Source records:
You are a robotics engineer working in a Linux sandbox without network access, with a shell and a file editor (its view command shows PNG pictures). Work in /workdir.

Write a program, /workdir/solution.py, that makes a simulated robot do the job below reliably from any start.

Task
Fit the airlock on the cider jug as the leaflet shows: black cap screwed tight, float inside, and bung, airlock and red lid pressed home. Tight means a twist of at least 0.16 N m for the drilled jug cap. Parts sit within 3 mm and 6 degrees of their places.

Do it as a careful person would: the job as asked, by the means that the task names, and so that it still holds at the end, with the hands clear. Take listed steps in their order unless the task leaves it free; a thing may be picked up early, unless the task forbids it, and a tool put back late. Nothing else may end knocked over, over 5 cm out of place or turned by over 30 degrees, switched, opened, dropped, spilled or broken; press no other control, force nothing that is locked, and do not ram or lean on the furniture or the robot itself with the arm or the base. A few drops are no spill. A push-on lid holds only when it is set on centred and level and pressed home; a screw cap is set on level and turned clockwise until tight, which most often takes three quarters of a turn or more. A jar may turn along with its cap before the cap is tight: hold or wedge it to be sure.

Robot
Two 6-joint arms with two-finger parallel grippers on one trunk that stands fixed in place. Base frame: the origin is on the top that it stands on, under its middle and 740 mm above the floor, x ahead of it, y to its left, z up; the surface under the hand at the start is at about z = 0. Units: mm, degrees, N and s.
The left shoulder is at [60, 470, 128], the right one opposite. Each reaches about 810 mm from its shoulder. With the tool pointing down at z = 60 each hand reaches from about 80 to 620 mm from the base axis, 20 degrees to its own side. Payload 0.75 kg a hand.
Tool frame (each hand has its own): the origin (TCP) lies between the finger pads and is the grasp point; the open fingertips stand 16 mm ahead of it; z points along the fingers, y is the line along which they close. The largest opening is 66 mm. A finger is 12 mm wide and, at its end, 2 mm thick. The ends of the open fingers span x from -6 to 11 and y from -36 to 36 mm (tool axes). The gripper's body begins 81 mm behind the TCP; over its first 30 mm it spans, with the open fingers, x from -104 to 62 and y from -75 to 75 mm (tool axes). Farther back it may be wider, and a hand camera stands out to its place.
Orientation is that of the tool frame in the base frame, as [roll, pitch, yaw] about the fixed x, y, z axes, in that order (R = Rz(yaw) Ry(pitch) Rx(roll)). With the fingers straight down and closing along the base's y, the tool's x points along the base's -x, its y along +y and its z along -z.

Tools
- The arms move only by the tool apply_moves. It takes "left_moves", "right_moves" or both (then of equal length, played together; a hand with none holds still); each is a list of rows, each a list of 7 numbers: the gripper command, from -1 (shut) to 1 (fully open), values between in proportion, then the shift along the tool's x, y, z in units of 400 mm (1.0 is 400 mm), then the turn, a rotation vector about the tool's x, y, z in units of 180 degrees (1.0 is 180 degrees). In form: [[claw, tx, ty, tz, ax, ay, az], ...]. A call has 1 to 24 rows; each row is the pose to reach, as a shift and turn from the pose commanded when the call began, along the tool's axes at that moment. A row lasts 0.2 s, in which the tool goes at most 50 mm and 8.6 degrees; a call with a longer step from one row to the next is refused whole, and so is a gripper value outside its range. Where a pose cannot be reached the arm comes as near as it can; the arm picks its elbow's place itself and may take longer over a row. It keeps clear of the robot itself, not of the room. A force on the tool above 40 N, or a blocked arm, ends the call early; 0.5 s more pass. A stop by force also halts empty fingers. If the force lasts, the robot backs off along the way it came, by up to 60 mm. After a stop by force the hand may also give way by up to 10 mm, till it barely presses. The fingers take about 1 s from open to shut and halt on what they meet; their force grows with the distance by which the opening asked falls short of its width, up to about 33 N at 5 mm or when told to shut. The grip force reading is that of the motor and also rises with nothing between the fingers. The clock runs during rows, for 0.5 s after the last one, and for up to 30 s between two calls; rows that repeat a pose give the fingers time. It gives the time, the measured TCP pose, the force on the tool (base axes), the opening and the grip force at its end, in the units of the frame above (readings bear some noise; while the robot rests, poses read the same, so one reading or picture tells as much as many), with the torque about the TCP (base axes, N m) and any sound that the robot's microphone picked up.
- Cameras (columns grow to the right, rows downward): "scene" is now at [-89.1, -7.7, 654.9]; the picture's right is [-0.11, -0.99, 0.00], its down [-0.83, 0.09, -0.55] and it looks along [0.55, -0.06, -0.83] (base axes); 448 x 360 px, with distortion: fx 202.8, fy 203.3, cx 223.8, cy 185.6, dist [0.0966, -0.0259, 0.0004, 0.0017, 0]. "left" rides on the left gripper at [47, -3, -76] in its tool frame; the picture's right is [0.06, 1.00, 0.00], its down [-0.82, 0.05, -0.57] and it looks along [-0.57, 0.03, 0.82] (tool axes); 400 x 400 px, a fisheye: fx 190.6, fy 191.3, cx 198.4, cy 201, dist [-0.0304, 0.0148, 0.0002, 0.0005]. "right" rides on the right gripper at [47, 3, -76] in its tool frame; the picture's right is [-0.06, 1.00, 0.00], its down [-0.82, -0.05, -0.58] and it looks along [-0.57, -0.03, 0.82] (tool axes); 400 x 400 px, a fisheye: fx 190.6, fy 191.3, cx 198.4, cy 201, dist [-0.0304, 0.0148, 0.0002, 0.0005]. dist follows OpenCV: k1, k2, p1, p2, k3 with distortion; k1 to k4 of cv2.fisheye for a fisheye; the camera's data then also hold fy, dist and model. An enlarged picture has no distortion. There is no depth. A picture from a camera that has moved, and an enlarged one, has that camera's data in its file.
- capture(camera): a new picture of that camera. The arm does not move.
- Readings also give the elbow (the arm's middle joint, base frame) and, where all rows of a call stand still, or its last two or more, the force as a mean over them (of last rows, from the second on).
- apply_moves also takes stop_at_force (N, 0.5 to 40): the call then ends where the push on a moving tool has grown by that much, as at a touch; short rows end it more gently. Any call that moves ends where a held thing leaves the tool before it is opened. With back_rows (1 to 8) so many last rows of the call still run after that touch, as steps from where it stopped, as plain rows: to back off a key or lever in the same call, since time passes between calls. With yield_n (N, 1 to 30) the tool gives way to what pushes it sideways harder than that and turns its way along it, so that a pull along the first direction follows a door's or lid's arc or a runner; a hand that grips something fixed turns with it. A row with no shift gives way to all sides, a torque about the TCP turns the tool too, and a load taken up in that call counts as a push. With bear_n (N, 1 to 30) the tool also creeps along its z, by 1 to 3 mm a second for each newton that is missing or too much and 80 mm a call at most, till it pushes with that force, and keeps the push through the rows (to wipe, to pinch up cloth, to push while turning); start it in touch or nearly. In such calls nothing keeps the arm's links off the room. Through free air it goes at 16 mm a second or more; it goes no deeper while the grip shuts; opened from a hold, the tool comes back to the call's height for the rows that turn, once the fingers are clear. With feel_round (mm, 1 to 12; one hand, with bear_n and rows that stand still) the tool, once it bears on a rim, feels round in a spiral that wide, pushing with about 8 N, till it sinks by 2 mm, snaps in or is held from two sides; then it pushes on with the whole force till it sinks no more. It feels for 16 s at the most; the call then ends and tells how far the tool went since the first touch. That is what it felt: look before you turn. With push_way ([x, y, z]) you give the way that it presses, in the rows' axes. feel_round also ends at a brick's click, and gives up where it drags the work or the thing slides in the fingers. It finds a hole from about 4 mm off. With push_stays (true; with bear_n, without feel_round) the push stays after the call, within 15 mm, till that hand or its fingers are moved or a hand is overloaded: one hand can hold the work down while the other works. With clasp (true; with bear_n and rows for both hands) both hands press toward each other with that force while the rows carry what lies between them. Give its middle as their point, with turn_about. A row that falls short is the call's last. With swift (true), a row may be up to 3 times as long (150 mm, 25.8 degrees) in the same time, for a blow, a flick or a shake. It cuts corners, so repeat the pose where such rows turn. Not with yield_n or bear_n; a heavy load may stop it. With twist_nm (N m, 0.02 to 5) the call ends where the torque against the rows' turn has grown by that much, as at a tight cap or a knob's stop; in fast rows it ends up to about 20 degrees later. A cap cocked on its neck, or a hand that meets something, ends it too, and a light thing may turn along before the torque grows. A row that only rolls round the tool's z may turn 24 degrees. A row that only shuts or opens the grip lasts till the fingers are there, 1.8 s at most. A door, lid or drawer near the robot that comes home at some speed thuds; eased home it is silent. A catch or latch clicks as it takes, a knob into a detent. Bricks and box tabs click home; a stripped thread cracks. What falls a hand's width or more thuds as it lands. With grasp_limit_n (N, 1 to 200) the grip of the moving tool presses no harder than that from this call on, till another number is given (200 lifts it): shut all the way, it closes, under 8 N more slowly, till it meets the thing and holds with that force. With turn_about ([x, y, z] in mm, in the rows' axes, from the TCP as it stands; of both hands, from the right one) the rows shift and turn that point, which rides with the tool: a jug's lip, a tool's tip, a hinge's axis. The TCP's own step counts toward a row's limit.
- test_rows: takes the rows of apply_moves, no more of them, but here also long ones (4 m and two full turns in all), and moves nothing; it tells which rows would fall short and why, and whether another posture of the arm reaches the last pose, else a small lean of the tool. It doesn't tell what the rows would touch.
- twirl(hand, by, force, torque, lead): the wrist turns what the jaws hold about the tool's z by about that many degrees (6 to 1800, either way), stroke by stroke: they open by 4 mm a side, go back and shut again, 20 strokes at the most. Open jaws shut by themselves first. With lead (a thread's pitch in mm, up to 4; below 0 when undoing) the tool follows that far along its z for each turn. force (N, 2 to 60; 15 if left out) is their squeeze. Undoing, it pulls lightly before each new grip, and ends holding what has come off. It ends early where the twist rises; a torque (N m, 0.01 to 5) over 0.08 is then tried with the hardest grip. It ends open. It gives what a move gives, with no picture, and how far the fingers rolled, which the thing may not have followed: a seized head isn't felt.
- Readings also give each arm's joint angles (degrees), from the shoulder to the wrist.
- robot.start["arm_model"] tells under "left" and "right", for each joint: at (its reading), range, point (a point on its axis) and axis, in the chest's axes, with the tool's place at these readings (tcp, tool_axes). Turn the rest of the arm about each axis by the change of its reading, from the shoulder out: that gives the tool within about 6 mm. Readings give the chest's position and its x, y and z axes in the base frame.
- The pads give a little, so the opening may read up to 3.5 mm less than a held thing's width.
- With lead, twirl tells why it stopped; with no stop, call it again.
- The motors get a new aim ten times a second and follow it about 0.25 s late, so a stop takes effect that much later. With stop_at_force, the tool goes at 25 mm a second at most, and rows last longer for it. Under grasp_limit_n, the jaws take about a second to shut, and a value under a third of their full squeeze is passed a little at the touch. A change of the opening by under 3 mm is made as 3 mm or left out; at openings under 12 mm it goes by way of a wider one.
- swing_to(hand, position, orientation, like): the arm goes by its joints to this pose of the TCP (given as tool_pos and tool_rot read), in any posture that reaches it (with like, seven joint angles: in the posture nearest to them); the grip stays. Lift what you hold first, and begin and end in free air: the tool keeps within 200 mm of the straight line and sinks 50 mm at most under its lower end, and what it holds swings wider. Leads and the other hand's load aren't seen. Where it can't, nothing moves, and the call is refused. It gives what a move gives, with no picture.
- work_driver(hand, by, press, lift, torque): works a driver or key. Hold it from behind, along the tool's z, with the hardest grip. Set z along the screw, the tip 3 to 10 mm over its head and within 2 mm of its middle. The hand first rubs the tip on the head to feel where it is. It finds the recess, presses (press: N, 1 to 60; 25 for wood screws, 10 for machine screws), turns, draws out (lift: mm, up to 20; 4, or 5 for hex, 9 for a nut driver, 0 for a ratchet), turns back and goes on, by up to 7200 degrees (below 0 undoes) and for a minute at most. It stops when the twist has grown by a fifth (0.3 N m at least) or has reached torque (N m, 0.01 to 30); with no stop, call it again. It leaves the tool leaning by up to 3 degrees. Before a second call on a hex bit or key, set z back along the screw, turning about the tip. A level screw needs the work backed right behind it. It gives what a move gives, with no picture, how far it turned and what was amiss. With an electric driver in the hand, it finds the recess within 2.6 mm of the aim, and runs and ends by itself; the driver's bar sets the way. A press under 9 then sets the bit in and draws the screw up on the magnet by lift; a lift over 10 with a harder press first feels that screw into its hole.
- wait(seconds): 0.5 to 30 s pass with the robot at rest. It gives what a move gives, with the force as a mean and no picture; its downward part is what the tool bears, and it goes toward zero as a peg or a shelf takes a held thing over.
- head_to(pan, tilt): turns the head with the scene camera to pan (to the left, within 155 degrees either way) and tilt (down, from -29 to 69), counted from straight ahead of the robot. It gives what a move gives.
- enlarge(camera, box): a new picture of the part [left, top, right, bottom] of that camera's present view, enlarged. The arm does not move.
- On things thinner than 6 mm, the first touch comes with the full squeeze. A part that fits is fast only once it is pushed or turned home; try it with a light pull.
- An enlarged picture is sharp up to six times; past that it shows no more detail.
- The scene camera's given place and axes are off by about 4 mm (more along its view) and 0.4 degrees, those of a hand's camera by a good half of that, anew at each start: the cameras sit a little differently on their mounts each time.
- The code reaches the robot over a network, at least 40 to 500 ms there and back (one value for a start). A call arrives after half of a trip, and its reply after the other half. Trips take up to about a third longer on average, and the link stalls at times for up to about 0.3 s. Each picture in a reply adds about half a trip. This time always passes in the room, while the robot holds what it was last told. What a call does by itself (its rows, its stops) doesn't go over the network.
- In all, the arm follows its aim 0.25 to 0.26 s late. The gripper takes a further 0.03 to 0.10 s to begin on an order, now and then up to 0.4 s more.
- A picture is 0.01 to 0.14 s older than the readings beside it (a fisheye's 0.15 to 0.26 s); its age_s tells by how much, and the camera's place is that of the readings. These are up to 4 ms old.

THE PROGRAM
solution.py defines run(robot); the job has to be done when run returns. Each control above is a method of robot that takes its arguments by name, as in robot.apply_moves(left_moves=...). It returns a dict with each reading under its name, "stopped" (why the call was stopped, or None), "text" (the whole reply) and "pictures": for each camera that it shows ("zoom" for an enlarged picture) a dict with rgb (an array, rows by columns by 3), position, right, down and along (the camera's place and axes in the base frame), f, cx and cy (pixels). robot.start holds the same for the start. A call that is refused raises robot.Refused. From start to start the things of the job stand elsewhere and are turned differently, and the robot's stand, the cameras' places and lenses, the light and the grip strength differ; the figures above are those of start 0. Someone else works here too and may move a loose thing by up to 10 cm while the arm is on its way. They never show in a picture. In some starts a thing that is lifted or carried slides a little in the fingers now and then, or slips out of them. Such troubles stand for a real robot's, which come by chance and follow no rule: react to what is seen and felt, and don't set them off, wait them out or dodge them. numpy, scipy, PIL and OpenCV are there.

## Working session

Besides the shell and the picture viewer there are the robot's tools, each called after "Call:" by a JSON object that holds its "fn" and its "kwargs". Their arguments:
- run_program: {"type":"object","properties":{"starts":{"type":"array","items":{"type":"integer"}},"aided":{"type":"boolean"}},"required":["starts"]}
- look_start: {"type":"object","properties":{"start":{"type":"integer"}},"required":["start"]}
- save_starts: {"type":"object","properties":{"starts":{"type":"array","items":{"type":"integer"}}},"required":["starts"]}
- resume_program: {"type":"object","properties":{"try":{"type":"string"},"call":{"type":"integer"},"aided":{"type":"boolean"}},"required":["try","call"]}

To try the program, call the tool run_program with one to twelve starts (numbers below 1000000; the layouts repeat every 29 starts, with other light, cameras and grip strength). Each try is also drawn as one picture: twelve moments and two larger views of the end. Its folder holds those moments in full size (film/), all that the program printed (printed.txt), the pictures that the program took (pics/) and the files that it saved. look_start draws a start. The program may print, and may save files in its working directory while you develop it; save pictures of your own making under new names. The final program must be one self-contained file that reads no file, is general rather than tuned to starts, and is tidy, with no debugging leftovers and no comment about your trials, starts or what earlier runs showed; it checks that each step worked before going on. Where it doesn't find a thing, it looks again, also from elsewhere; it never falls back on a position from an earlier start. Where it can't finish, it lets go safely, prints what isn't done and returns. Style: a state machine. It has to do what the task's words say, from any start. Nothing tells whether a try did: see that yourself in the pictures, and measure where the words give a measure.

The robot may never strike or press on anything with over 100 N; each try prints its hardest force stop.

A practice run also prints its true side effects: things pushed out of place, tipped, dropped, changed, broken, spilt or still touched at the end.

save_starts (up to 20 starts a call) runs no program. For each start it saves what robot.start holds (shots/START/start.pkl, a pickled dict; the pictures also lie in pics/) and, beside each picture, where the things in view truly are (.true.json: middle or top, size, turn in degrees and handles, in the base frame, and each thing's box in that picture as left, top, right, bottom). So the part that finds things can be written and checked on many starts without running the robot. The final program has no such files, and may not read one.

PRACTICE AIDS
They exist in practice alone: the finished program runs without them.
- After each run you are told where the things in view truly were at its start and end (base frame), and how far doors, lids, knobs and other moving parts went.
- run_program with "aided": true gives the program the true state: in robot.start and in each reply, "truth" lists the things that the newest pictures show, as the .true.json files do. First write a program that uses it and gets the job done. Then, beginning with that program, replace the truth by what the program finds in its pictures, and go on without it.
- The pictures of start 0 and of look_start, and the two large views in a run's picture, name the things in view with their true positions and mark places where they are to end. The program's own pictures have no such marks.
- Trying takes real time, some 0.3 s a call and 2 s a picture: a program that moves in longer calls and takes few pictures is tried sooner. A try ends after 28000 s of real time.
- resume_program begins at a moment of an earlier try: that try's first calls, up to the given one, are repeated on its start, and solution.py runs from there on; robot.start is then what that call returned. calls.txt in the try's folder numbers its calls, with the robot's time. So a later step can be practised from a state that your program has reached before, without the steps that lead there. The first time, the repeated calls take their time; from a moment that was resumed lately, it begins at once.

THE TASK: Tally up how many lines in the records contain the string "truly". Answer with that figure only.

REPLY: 2